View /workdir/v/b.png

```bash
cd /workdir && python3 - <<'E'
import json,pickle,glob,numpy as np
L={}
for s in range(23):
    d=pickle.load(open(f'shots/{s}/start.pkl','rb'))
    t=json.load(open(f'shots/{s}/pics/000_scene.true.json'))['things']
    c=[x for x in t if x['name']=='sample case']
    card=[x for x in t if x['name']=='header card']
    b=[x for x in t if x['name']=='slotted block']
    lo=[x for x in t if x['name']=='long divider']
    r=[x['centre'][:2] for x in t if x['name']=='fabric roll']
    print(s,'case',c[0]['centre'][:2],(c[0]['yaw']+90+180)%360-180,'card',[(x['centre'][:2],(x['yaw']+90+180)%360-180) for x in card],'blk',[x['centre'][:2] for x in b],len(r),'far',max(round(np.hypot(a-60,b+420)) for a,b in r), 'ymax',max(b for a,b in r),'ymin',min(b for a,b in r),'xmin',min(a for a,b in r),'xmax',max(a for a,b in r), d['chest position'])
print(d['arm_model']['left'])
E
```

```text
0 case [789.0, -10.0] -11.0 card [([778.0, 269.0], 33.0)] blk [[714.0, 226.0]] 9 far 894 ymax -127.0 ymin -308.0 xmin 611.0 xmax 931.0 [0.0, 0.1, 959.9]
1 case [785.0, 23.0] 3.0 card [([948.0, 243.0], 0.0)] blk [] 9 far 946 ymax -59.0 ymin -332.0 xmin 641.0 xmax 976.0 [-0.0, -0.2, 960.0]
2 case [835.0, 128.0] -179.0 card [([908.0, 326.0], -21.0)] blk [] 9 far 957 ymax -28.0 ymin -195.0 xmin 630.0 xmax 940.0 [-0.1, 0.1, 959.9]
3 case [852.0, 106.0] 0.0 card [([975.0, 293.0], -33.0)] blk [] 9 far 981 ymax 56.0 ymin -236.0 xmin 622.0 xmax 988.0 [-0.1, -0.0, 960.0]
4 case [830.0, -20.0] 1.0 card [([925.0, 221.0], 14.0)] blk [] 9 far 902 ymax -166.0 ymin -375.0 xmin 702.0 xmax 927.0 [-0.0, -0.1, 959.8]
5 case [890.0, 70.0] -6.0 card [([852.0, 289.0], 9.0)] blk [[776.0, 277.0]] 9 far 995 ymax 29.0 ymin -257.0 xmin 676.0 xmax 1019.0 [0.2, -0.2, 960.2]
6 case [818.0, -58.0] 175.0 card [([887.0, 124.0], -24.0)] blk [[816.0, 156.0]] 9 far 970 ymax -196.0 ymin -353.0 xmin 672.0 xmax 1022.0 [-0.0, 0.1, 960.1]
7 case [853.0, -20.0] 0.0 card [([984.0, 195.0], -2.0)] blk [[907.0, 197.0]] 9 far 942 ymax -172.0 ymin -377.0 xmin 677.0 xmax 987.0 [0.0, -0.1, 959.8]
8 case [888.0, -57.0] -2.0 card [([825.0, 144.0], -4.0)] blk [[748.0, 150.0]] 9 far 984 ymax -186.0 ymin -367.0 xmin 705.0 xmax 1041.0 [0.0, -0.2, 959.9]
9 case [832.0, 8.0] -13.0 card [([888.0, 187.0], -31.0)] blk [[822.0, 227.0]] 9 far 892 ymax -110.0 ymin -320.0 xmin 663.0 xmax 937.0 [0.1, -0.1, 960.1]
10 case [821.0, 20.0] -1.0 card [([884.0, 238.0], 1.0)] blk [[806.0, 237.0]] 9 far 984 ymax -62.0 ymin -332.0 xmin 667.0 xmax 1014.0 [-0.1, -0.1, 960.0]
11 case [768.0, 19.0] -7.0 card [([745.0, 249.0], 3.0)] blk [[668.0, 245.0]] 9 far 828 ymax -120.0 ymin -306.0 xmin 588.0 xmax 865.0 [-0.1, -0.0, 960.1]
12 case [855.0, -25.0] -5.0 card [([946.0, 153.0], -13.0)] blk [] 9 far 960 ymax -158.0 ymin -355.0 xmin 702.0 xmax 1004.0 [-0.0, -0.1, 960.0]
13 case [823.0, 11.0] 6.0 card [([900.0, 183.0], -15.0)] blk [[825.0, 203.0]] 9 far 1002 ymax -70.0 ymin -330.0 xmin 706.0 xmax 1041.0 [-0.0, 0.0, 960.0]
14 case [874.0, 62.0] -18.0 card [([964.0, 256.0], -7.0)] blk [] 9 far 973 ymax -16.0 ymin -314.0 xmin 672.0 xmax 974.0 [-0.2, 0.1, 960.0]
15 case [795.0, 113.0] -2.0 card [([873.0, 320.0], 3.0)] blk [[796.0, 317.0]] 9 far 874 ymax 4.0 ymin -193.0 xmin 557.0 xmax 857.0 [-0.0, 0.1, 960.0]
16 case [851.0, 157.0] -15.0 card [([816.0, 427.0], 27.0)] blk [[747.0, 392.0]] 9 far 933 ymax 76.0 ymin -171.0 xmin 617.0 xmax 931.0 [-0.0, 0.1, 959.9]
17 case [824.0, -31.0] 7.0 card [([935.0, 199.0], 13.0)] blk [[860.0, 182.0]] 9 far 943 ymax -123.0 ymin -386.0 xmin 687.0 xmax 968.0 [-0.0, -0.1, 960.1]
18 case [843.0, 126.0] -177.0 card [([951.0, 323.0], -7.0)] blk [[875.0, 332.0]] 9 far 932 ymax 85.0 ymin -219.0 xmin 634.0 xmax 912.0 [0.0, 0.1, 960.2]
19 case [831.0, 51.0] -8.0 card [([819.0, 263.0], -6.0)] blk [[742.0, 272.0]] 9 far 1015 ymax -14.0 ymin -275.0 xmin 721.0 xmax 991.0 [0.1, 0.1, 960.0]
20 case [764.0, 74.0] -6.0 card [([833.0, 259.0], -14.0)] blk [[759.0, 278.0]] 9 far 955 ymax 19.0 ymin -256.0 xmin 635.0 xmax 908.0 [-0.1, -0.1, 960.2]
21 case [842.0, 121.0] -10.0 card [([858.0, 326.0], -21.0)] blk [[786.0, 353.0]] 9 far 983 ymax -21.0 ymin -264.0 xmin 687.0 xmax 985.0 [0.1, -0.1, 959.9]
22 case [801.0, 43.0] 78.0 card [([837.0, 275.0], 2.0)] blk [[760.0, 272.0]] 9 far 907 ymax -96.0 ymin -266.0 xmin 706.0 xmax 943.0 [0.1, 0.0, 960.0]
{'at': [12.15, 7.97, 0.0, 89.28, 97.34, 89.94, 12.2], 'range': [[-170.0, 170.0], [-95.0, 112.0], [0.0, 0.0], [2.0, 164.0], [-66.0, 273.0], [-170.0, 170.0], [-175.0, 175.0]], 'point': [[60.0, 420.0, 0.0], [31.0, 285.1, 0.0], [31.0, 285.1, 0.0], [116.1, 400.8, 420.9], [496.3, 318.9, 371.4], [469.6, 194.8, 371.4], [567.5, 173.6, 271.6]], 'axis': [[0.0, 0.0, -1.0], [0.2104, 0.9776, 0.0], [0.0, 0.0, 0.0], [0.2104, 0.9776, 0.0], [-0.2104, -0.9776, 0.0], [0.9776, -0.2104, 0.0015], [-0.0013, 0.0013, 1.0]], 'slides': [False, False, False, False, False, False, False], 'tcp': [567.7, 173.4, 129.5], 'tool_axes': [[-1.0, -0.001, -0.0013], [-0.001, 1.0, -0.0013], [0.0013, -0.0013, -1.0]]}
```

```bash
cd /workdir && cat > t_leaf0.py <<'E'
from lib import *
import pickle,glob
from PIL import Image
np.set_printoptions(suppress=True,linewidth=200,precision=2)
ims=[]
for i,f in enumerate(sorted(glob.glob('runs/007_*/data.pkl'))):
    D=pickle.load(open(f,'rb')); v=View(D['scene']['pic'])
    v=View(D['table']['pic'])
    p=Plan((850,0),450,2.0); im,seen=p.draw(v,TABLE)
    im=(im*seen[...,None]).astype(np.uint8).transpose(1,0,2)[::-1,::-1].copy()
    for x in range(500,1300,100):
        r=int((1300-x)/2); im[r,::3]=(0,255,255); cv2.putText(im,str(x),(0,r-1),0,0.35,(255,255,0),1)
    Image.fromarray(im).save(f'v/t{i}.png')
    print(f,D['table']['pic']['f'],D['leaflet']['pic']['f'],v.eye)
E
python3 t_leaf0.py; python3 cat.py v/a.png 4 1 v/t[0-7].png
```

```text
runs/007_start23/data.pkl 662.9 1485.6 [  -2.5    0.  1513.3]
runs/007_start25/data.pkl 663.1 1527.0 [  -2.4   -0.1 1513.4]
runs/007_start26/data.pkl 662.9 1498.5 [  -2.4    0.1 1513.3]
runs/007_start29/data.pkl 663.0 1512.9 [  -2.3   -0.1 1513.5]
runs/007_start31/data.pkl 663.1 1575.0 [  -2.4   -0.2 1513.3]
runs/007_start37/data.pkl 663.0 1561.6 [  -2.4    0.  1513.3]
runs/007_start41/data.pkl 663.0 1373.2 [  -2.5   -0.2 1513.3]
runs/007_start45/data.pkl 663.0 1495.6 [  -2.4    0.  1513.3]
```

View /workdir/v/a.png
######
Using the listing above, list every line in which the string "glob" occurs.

import json,pickle,glob,numpy as np
import pickle,glob
for i,f in enumerate(sorted(glob.glob('runs/007_*/data.pkl'))):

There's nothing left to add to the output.